- L'Europe
s'arme contre la terreur

Les pays de l'Union ont décidé hier de renforcer leur
arsenal antiterroriste, en créant un mandat d'arrêt européen
et en autorisant le rétablissement des frontières intérieures.
Les ministres européens de la Justice et de l'Intérieur
ont approuvé hier un ensemble de mesures pour améliorer
de manière concrète la lutte antiterroriste, en s'engageant
en particulier à mettre en uvre au plus vite un « mandat
d'arrêt européen ».
Lors d'une réunion extraordinaire à Bruxelles, dix jours
après les attentats aux Etats-Unis, les ministres européens
sont également convenus de trouver un accord politique sur une
définition commune des actes terroristes, et ils ont en outre
adopté un train de mesures opérationnelles visant à
renforcer l'efficacité de l'action de l'UE face à la menace
terroriste et la coopération avec les Etats-Unis.
Ils ont notamment décidé de constituer au sein d'Europol,
l'organisme européen de coopération policière,
une équipe de spécialistes antiterroristes chargés
de recueillir et analyser toutes les informations utiles.
- Définition
commune du terrorisme
La réunion ministérielle a montré la « détermination »
de l'UE « à prendre sans délai les mesures
nécessaires destinées à assurer aux citoyens européens,
le degré de sécurité le plus élevé,
à prévenir les attentats et à combattre le plus
efficacement possible le terrorisme », a assuré le
ministre belge de l'Intérieur Antoine Duquesne, dont le pays
préside actuellement l'UE.
Le projet de mandat d'arrêt européen, fondé sur
la reconnaissance mutuelle entre les autorités judiciaires des
Etats membres, sera appelé à se substituer aux procédures
actuelles d'extradition.
Mais sa mise en uvre risque de se heurter à des difficultés
dans plusieurs pays, notamment de nature constitutionnelle.

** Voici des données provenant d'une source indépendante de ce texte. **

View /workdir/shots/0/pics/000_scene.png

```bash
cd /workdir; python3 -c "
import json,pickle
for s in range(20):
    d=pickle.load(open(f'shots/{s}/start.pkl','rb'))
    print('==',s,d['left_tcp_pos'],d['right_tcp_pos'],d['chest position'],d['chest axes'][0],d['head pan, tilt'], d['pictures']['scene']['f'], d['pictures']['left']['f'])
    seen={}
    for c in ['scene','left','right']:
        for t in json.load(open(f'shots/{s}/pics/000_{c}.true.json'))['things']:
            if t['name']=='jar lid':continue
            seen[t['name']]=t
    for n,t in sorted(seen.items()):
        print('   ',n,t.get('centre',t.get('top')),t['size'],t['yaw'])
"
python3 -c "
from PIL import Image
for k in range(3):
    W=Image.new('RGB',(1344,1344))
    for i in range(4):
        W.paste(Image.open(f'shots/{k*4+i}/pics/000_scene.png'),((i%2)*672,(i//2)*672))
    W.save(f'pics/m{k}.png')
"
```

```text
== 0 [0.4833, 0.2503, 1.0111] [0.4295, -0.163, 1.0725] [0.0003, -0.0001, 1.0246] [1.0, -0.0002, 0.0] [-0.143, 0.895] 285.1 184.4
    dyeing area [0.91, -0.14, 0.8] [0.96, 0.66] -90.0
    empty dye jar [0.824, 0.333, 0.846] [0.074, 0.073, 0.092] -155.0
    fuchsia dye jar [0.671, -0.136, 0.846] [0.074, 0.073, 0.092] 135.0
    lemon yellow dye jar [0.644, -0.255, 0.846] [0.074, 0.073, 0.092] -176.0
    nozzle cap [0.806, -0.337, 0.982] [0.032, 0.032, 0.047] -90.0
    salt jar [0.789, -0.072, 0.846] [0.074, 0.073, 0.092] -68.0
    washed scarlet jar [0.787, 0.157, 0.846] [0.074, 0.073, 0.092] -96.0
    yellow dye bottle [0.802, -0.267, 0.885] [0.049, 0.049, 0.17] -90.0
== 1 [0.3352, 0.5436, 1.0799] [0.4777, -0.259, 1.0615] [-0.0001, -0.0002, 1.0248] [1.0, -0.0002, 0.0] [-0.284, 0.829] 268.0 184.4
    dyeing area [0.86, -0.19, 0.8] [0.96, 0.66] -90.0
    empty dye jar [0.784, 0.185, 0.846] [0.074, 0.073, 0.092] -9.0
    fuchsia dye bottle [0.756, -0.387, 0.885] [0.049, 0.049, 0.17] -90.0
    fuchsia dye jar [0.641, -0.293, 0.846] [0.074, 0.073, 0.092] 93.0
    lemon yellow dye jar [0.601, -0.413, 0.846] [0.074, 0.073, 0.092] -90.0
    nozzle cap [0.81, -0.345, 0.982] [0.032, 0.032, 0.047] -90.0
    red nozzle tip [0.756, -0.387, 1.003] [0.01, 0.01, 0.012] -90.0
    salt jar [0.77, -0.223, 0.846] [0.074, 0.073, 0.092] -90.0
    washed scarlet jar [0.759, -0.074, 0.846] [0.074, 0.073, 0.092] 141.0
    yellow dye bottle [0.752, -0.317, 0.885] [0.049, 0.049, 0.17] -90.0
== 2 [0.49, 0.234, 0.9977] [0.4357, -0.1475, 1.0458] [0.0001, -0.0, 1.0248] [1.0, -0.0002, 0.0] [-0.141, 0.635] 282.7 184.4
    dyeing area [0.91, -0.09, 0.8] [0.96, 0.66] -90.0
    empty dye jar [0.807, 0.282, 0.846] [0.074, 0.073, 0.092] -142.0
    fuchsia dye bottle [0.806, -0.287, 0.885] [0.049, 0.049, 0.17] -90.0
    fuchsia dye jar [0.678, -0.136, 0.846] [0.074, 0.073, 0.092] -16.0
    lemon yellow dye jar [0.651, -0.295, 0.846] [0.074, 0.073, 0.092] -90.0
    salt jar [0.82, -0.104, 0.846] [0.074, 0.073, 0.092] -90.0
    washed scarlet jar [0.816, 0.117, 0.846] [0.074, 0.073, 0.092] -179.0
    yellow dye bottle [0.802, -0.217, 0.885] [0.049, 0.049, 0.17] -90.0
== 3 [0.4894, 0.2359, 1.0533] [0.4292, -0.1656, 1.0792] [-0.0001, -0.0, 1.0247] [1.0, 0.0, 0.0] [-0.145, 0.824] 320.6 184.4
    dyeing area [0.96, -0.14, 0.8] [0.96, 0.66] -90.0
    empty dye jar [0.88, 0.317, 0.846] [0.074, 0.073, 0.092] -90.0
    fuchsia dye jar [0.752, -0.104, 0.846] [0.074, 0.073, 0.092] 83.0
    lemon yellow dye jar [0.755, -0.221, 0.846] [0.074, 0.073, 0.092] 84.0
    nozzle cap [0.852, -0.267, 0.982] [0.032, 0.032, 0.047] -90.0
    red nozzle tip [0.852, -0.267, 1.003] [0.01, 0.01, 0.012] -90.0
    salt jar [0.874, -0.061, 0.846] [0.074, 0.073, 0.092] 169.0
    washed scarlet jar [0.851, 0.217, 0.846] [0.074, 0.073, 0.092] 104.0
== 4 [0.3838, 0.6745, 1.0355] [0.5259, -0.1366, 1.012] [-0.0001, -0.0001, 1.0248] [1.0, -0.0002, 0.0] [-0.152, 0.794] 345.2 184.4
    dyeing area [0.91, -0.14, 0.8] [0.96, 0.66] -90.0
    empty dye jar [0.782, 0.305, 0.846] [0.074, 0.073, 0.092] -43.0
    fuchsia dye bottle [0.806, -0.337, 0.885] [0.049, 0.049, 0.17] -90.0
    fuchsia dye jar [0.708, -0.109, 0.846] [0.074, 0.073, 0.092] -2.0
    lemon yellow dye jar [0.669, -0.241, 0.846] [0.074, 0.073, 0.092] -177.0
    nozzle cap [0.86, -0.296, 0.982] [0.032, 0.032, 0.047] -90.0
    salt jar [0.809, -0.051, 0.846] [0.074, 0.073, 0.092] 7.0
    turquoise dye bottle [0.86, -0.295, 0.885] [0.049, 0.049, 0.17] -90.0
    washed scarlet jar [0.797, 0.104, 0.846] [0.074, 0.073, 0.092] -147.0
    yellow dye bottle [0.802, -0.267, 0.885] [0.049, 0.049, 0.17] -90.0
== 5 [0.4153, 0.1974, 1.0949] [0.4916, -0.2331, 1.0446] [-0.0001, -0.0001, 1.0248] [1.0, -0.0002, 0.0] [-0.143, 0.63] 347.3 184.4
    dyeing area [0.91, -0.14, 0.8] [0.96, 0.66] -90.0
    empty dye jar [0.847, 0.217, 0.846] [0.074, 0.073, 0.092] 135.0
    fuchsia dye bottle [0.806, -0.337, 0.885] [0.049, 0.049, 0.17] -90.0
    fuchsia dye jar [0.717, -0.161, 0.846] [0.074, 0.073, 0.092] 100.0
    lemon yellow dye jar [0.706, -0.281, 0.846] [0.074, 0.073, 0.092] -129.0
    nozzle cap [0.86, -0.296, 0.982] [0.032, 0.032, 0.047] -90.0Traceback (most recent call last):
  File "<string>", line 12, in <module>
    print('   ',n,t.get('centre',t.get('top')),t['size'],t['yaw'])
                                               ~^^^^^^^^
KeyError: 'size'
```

La ministre française de la Justice Marylise Lebranchu a noté
que le projet, auquel Paris apporte « tout son soutien »,
nécessitait encore « un travail technique ».
L'autre projet de la Commission, concernant une définition du
terrorisme et une échelle commune de sanctions, a été
appuyé par les Quinze, alors qu'une incrimination spécifique
de « terrorisme » n'existe encore que dans six
pays.
Les ministres européens ont parallèlement adopté
un paquet de mesures pour renforcer la coopération policière
et judiciaire.
Outre la création d'une unité spéciale antiterroriste
au sein d'Europol, ils ont mis l'accent sur le renforcement de la surveillance
des frontières et prévu la possibilité d'un rétablissement
coordonné des contrôles aux frontières intérieures
- supprimés dans la convention Schengen - en cas de
« menace terroriste d'une gravité exceptionnelle ».